Misbakhun Minta Kejagung dan KPK Telusuri Selisih Cukai Rokok Perusahaan Besar

Laporan oleh Muchlis Fadjarudin
Bagikan
Mukhamad Misbakhun anggota Komisi XI DPR. Foto: dok/Faiz suarasurabaya.net

Mukhamad Misbakhun anggota Komisi XI DPR mengkritisi Peraturan Menteri Keuangan (PMK) Nomor 109/PMK.010/2022 yang merevisi PMK Nomor 192/PMK.010/2021 tentang Tarif Cukai Hasil Tembakau berupa Sigaret, Cerutu, Rokok Daun atau Klobot, dan Tembakau Iris.

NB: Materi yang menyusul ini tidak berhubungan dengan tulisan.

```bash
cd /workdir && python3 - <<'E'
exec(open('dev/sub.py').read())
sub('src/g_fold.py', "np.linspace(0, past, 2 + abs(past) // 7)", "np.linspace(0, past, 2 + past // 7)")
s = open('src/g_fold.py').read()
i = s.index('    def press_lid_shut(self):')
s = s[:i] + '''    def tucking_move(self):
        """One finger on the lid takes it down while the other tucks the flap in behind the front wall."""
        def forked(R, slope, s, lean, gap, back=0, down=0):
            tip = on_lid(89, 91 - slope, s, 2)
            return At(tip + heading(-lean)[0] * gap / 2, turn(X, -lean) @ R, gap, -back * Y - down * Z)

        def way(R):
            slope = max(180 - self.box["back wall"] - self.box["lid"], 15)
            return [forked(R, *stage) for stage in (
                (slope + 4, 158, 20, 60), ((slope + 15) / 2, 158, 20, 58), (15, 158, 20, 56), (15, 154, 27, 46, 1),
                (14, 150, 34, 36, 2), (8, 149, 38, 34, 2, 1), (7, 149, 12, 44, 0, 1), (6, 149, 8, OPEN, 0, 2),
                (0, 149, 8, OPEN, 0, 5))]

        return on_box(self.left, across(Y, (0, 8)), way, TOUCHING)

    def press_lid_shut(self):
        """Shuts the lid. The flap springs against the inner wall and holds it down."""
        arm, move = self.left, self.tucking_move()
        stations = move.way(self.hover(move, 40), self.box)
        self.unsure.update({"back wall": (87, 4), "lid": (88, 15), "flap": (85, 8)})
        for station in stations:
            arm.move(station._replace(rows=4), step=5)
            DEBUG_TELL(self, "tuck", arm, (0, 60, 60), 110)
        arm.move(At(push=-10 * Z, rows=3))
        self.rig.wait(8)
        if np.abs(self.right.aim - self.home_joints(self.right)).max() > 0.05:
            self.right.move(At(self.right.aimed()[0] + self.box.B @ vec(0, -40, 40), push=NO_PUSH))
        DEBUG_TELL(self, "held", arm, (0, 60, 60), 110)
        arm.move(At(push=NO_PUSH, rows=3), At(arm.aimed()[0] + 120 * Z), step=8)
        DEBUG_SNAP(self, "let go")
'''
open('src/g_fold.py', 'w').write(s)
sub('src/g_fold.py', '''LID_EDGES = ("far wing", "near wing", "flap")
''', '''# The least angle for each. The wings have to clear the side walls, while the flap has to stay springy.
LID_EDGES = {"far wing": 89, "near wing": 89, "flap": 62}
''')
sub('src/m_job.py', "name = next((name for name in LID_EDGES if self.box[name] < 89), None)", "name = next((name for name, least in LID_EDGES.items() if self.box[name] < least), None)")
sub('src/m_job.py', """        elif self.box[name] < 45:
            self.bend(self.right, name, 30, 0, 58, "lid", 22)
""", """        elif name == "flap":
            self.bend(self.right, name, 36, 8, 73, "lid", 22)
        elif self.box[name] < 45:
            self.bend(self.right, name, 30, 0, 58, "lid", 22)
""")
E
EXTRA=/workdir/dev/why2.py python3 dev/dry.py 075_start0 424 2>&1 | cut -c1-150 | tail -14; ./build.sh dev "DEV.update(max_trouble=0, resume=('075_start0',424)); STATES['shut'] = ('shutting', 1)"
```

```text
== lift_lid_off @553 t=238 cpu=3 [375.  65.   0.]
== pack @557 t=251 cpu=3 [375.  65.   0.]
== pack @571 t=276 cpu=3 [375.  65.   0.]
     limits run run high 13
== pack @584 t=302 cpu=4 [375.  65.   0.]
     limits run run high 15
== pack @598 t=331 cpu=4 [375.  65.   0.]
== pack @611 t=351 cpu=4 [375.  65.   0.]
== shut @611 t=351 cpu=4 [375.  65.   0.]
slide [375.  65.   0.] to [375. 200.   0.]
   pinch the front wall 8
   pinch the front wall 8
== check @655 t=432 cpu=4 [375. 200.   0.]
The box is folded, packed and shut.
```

PMK yang ditetapkan pada 4 Juli 2022 itu memasukkan Kelembak Menyan (KLM) buatan pabrik rokok dengan kapasitas produksi lebih dari 4 juta batang per bulan ke dalam Golongan I atau dikenai cukai Rp 440 per linting. Adapun KLM buatan pabrik berkapasitas produksi kurang dari 4 juta batang per bulan masuk Golongan II (tarif cukai Rp 25 per batang).

Kata Misbakhun, beleid baru dari Sri Mulyani Menkeu itu patut disayangkan karena tidak mengatur kuasa penagihan atas selisih cukai dari KLM buatan perusahaan rokok besar.

“PMK ini seharusnya berisi aturan yang memberikan kuasa menagih selisih cukai yang seakan-akan selama ini belum diatur sehingga dianggap menjadi celah yang dimanfaatkan oleh perusahaan rokok besar untuk membuat dan mengedarkan KLM. Selisih itu yang harus dikejar,” ujar Misbakhun di Jakarta, Kamis (7/7/2022).

Dia menyinggung soal KLM Marlboro buatan HM Sampoerna. Menurut Misbakhun, perusahaan rokok yang mayoritas sahamnya dimiliki Philip Morris itu memperoleh perlakuan istimewa dalam hal cukai untuk KLM Marlboro.

Ia mengungkapkan KLM Marlboro sejak dipasarkan pada awal tahun ini hanya dikenai cukai Rp 25 per batang (Golongan II). Menurut dia, semestinya KLM Marlboro sejak dipasarkan langsung dikenai cukai Golongan I.

“Jadi, ada selisih cukai KLM Marlboro sebesar Rp 415 per batang. Dengan asumsi selama setengah tahun ini jumlah KLM Marlboro yang diproduksi sebanyak 500 juta batang, berapa ratus miliar uang negara dari cukai yang dinikmati HM Sampoerna?” ulas Misbakhun.

Alumnus Sekolah Tinggi Akuntansi Negara (STAN) itu pun meminta Komisi Pemberantasan Korupsi (KPK) dan Kejaksaan Agung (Kejagung) mencermati hal itu. Misbakhun menyatakan KPK memiliki Tim Strategi Nasional Pemberantasan Korupsi (Stranas PK).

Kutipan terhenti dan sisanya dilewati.